However, the data on hatching rates did not exclude the possibility of feminization associated with a high mortality caused by the possible virulence of wCauA in E. kuehniella. Then we examined the effect of removal of Wolbachia from the transfected lines on the sex ratio. In E. kuehniella, the sex chromosomes are ZZ in males and ZW in females (TRAUT and RATHJENS 1973 Down). If feminization occurs, the transfected lines will be dominated by feminized individuals carrying ZZ chromosomes because ZW females produce both ZZ and ZW offspring, and the infected ZZ females (feminized individuals) produce solely ZZ offspring.
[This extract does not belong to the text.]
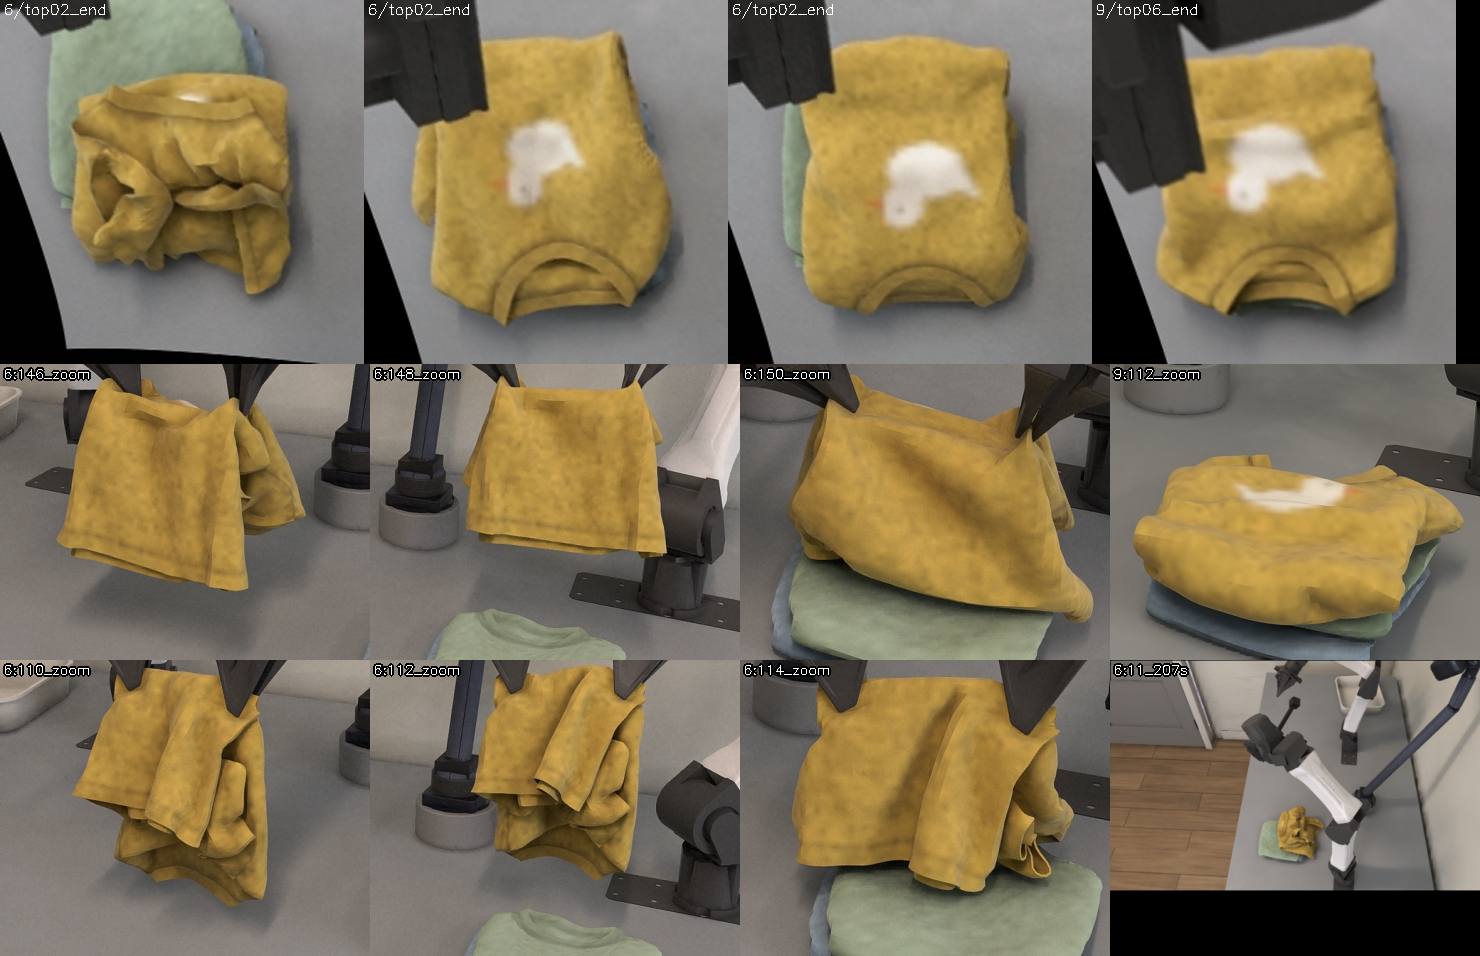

In this situation, the removal of the feminizer should result in a male-biased sex ratio (KAGEYAMA et al. 1998 Down). On the other hand, the removal of a male-killing agent should lead to the recovery of a normal sex ratio of ~1:1. Eggs at G8 were subjected to tetracycline treatment. The treatment had no effect on the sex ratio of the G8 adults, probably because the manipulation by Wolbachia had been completed during the host's embryonic development, before the larvae started feeding on the antibiotic. After treatment for two generations, the sex ratio reverted to unbiased levels in all of the 10 families examined (Table 3). Accordingly, it was concluded that the mechanism of the sex ratio distortion was male killing.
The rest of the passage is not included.